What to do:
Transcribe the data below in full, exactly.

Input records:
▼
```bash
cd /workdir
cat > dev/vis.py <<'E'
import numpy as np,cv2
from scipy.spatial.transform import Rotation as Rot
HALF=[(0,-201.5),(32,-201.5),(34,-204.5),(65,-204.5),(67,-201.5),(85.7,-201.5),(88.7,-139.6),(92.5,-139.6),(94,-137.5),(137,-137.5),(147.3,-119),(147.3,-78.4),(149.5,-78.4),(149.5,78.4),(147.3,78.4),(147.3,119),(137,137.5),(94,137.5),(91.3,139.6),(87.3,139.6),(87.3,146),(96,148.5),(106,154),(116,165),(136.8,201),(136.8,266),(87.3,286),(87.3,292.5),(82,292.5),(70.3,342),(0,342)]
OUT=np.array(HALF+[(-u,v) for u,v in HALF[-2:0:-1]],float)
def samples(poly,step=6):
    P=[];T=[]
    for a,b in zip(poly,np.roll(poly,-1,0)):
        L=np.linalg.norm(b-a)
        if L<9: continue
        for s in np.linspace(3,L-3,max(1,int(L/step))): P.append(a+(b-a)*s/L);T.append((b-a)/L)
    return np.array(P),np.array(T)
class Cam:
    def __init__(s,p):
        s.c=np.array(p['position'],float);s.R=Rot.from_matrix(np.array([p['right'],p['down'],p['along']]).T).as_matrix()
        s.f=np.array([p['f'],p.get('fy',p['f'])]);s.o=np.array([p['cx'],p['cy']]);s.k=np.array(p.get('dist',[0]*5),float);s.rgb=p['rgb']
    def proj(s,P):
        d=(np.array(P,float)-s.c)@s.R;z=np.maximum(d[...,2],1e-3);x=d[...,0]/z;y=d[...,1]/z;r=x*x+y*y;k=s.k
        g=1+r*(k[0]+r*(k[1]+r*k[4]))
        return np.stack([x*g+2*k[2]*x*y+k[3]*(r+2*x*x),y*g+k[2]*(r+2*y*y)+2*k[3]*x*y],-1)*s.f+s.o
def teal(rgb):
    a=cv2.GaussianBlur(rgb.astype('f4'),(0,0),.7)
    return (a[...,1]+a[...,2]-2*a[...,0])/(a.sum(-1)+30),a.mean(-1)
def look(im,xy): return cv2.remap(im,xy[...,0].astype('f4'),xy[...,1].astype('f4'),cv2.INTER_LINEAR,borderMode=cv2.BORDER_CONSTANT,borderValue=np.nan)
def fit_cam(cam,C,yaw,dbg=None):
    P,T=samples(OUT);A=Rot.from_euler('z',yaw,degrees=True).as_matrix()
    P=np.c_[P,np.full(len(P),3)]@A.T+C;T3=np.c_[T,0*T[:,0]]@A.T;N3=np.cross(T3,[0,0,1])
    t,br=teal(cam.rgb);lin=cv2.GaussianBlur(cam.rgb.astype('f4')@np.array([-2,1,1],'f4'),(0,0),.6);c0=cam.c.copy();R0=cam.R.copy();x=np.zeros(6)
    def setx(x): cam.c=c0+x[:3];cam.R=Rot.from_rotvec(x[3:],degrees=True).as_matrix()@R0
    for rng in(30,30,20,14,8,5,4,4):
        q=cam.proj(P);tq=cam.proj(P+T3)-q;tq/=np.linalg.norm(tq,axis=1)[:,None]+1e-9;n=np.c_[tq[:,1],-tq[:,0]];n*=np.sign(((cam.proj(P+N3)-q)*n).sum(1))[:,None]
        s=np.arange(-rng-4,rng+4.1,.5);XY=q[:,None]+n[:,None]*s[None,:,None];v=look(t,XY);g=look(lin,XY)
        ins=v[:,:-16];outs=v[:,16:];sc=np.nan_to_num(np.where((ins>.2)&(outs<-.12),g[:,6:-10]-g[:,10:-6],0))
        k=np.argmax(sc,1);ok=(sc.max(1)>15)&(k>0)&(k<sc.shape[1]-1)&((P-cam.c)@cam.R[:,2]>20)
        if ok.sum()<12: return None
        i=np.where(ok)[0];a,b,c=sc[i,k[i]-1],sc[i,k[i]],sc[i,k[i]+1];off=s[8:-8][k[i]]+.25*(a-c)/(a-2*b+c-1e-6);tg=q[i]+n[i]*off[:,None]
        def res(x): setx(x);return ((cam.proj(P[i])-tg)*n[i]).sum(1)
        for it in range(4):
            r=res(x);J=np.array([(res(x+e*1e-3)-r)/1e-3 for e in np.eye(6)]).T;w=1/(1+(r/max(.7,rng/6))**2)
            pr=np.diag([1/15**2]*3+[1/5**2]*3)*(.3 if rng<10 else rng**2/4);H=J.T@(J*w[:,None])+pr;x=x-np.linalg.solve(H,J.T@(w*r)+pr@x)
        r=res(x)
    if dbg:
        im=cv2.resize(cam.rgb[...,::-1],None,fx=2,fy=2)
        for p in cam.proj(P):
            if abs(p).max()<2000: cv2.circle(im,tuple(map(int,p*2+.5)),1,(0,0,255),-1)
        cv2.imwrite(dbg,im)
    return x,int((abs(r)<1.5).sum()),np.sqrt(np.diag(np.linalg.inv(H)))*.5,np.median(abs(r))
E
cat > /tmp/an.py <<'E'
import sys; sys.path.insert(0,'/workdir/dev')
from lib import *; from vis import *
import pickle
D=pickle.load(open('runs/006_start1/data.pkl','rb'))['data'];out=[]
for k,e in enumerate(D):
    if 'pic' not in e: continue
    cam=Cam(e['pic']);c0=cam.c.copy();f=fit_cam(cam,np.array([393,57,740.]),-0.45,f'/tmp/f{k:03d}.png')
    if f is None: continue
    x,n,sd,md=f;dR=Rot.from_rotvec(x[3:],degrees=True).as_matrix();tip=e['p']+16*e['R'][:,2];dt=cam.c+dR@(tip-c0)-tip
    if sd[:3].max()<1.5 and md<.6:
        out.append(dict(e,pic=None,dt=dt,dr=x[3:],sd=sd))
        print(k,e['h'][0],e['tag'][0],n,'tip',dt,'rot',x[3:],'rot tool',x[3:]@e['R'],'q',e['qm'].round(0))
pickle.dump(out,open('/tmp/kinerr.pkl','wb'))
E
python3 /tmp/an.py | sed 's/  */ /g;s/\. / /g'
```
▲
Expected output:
```bash
cd /workdir
cat > dev/vis.py <<'E'
import numpy as np,cv2
from scipy.spatial.transform import Rotation as Rot
HALF=[(0,-201.5),(32,-201.5),(34,-204.5),(65,-204.5),(67,-201.5),(85.7,-201.5),(88.7,-139.6),(92.5,-139.6),(94,-137.5),(137,-137.5),(147.3,-119),(147.3,-78.4),(149.5,-78.4),(149.5,78.4),(147.3,78.4),(147.3,119),(137,137.5),(94,137.5),(91.3,139.6),(87.3,139.6),(87.3,146),(96,148.5),(106,154),(116,165),(136.8,201),(136.8,266),(87.3,286),(87.3,292.5),(82,292.5),(70.3,342),(0,342)]
OUT=np.array(HALF+[(-u,v) for u,v in HALF[-2:0:-1]],float)
def samples(poly,step=6):
    P=[];T=[]
    for a,b in zip(poly,np.roll(poly,-1,0)):
        L=np.linalg.norm(b-a)
        if L<9: continue
        for s in np.linspace(3,L-3,max(1,int(L/step))): P.append(a+(b-a)*s/L);T.append((b-a)/L)
    return np.array(P),np.array(T)
class Cam:
    def __init__(s,p):
        s.c=np.array(p['position'],float);s.R=Rot.from_matrix(np.array([p['right'],p['down'],p['along']]).T).as_matrix()
        s.f=np.array([p['f'],p.get('fy',p['f'])]);s.o=np.array([p['cx'],p['cy']]);s.k=np.array(p.get('dist',[0]*5),float);s.rgb=p['rgb']
    def proj(s,P):
        d=(np.array(P,float)-s.c)@s.R;z=np.maximum(d[...,2],1e-3);x=d[...,0]/z;y=d[...,1]/z;r=x*x+y*y;k=s.k
        g=1+r*(k[0]+r*(k[1]+r*k[4]))
        return np.stack([x*g+2*k[2]*x*y+k[3]*(r+2*x*x),y*g+k[2]*(r+2*y*y)+2*k[3]*x*y],-1)*s.f+s.o
def teal(rgb):
    a=cv2.GaussianBlur(rgb.astype('f4'),(0,0),.7)
    return (a[...,1]+a[...,2]-2*a[...,0])/(a.sum(-1)+30),a.mean(-1)
def look(im,xy): return cv2.remap(im,xy[...,0].astype('f4'),xy[...,1].astype('f4'),cv2.INTER_LINEAR,borderMode=cv2.BORDER_CONSTANT,borderValue=np.nan)
def fit_cam(cam,C,yaw,dbg=None):
    P,T=samples(OUT);A=Rot.from_euler('z',yaw,degrees=True).as_matrix()
    P=np.c_[P,np.full(len(P),3)]@A.T+C;T3=np.c_[T,0*T[:,0]]@A.T;N3=np.cross(T3,[0,0,1])
    t,br=teal(cam.rgb);lin=cv2.GaussianBlur(cam.rgb.astype('f4')@np.array([-2,1,1],'f4'),(0,0),.6);c0=cam.c.copy();R0=cam.R.copy();x=np.zeros(6)
    def setx(x): cam.c=c0+x[:3];cam.R=Rot.from_rotvec(x[3:],degrees=True).as_matrix()@R0
    for rng in(30,30,20,14,8,5,4,4):
        q=cam.proj(P);tq=cam.proj(P+T3)-q;tq/=np.linalg.norm(tq,axis=1)[:,None]+1e-9;n=np.c_[tq[:,1],-tq[:,0]];n*=np.sign(((cam.proj(P+N3)-q)*n).sum(1))[:,None]
        s=np.arange(-rng-4,rng+4.1,.5);XY=q[:,None]+n[:,None]*s[None,:,None];v=look(t,XY);g=look(lin,XY)
        ins=v[:,:-16];outs=v[:,16:];sc=np.nan_to_num(np.where((ins>.2)&(outs<-.12),g[:,6:-10]-g[:,10:-6],0))
        k=np.argmax(sc,1);ok=(sc.max(1)>15)&(k>0)&(k<sc.shape[1]-1)&((P-cam.c)@cam.R[:,2]>20)
        if ok.sum()<12: return None
        i=np.where(ok)[0];a,b,c=sc[i,k[i]-1],sc[i,k[i]],sc[i,k[i]+1];off=s[8:-8][k[i]]+.25*(a-c)/(a-2*b+c-1e-6);tg=q[i]+n[i]*off[:,None]
        def res(x): setx(x);return ((cam.proj(P[i])-tg)*n[i]).sum(1)
        for it in range(4):
            r=res(x);J=np.array([(res(x+e*1e-3)-r)/1e-3 for e in np.eye(6)]).T;w=1/(1+(r/max(.7,rng/6))**2)
            pr=np.diag([1/15**2]*3+[1/5**2]*3)*(.3 if rng<10 else rng**2/4);H=J.T@(J*w[:,None])+pr;x=x-np.linalg.solve(H,J.T@(w*r)+pr@x)
        r=res(x)
    if dbg:
        im=cv2.resize(cam.rgb[...,::-1],None,fx=2,fy=2)
        for p in cam.proj(P):
            if abs(p).max()<2000: cv2.circle(im,tuple(map(int,p*2+.5)),1,(0,0,255),-1)
        cv2.imwrite(dbg,im)
    return x,int((abs(r)<1.5).sum()),np.sqrt(np.diag(np.linalg.inv(H)))*.5,np.median(abs(r))
E
cat > /tmp/an.py <<'E'
import sys; sys.path.insert(0,'/workdir/dev')
from lib import *; from vis import *
import pickle
D=pickle.load(open('runs/006_start1/data.pkl','rb'))['data'];out=[]
for k,e in enumerate(D):
    if 'pic' not in e: continue
    cam=Cam(e['pic']);c0=cam.c.copy();f=fit_cam(cam,np.array([393,57,740.]),-0.45,f'/tmp/f{k:03d}.png')
    if f is None: continue
    x,n,sd,md=f;dR=Rot.from_rotvec(x[3:],degrees=True).as_matrix();tip=e['p']+16*e['R'][:,2];dt=cam.c+dR@(tip-c0)-tip
    if sd[:3].max()<1.5 and md<.6:
        out.append(dict(e,pic=None,dt=dt,dr=x[3:],sd=sd))
        print(k,e['h'][0],e['tag'][0],n,'tip',dt,'rot',x[3:],'rot tool',x[3:]@e['R'],'q',e['qm'].round(0))
pickle.dump(out,open('/tmp/kinerr.pkl','wb'))
E
python3 /tmp/an.py | sed 's/  */ /g;s/\. / /g'
```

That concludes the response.